Изможденный, он лежал, прислонившись к известняковой скале, и временами проваливался в сон, а ветер шумел над ним, и сухой песок покалывал кожу. Лицо любимой постоянно стояло перед ним, нежные глаза и тонкие руки ласкали его, он чувствовал запах светло-каштановых волос. Но в этом не было ничего странного: все его мысли были обращены к ней и к Англии, где росли шелковистая зеленая трава и большие пышные деревья, где жимолость и болиголов сплетались в живую изгородь… А бесчувственная пустыня стерегла его под сухим и безжалостным небом Египта…

Было, наверное, около пяти утра, когда юношу разбудил голос, и он резко вскочил - голос той ясновидящей. Ее слова растаяли во тьме, но одно осталось: вода! Сначала он удивился, но потом нашел логичное объяснение. Причина была чисто физиологической.
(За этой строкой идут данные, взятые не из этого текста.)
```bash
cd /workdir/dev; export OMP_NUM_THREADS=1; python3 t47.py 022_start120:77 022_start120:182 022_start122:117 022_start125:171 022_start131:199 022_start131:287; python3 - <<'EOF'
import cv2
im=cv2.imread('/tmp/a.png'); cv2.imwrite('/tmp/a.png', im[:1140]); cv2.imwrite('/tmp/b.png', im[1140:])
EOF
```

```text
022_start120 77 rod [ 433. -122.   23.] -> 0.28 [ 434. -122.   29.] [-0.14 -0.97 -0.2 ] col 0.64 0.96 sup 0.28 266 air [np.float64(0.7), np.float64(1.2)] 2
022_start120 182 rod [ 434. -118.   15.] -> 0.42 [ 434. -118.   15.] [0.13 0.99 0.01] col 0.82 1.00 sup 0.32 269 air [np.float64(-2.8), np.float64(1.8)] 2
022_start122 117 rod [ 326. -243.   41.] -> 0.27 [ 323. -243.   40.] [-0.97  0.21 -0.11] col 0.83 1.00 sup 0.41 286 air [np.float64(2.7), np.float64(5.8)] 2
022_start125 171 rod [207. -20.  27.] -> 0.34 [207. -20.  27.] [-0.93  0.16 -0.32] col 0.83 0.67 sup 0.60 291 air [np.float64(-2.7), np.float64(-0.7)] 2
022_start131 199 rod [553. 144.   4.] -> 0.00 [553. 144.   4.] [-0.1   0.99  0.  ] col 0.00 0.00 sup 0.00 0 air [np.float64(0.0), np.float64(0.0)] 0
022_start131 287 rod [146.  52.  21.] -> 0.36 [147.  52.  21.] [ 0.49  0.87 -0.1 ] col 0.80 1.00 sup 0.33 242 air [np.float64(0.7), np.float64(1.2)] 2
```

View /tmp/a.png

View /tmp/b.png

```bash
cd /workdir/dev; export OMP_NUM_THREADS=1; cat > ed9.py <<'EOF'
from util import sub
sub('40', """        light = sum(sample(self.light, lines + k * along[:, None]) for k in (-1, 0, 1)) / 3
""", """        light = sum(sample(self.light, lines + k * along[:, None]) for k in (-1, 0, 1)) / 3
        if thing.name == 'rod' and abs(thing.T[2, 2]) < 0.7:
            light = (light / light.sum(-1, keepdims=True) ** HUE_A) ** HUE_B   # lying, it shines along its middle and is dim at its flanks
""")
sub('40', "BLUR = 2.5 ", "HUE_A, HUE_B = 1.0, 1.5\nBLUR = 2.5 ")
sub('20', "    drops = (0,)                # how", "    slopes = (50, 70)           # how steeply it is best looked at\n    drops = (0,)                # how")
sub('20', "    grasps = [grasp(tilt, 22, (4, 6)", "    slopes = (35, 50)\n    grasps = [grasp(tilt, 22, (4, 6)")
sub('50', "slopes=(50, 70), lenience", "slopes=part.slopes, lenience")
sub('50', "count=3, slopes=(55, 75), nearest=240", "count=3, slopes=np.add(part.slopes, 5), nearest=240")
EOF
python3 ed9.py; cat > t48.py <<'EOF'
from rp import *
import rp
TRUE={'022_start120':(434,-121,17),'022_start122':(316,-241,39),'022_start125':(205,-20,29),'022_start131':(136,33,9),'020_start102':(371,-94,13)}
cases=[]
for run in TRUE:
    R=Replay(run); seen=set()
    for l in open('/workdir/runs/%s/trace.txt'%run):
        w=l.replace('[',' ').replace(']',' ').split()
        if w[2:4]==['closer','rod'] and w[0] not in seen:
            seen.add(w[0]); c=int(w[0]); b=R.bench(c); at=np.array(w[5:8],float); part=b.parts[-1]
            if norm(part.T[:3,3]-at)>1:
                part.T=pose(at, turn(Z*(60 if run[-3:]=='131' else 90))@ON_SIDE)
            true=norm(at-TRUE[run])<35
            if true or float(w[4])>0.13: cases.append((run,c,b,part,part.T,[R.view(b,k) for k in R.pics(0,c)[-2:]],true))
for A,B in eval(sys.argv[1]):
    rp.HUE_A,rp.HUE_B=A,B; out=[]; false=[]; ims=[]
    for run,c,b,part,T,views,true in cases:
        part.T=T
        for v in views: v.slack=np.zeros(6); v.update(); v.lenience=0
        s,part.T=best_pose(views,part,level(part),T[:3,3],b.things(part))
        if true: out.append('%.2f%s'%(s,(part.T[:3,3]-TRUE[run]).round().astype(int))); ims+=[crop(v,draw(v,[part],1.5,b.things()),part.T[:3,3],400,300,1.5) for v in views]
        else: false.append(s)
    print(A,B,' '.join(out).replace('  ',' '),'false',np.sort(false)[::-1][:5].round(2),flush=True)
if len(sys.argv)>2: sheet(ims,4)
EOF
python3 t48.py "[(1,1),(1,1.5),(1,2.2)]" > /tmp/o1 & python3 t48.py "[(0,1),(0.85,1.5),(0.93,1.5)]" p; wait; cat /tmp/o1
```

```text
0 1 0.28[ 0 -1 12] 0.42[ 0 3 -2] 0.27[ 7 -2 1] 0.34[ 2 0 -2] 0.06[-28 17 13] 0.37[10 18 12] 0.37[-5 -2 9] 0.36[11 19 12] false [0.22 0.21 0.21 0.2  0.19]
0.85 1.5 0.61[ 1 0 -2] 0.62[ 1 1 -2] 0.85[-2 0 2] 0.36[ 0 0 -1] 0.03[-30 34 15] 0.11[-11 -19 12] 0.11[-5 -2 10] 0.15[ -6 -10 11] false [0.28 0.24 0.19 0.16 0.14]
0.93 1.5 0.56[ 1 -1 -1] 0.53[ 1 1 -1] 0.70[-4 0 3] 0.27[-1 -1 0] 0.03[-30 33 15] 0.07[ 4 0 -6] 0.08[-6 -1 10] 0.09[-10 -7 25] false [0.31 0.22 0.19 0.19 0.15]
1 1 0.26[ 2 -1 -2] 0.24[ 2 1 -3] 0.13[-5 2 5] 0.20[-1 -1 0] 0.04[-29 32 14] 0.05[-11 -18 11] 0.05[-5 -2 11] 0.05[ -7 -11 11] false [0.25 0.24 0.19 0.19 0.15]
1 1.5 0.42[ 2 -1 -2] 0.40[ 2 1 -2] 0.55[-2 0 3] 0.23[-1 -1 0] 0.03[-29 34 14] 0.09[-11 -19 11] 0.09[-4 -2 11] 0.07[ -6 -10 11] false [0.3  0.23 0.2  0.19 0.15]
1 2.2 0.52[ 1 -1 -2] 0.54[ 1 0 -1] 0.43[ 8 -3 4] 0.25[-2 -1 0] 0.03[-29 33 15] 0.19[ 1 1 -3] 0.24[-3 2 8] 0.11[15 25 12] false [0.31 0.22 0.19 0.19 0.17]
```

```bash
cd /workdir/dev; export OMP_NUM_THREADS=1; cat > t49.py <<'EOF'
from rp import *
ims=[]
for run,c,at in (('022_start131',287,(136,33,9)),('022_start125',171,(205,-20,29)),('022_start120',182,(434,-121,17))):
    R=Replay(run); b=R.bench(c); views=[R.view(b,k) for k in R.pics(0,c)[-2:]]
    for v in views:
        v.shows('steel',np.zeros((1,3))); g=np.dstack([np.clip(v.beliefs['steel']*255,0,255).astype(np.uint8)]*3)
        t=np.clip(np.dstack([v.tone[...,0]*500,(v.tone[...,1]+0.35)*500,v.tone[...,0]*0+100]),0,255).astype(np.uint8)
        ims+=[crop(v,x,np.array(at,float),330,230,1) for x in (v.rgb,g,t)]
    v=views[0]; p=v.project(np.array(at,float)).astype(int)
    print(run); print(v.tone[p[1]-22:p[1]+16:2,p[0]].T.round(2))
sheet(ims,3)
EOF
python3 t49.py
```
Его тело нуждалось в воде, вот почему это слово преследовало его. Он испытывал жажду.

В тот миг юношу впервые обуял настоящий страх. День или два голод можно перетерпеть - но жажда! Жажда в пустыне - вот самая большая беда. Этот постулат, привитый еще в детстве, повергал в ужас. Стоило об этом подумать - и от мысли о жажде уже стало невозможно избавиться. Несмотря на все усилия, страх юноши рос по мере того, как росла его жажда. До этого он много курил, ел в обед острую пищу, сухой обжигающий воздух нес с собой щелочные пары. Молодой человек искал хотя бы холодный круглый камешек, чтобы положить в свой пылающий рот, но попадались только угловатые пыльные осколки известняка. Здесь не было других камней. Холод помогал ему сопротивляться, но подсознательно юноша знал, что надвигается нечто ужасное. Что это будет? Он пытался спрятаться от этих мыслей, гнал их, но ничего не мог поделать: полная тщетность его потуг против силы мироздания пугала. И тут он понял: ужас несло солнце. Безжалостное солнце уже в пути, оно вставало. Возвращение светила знаменовало смерть…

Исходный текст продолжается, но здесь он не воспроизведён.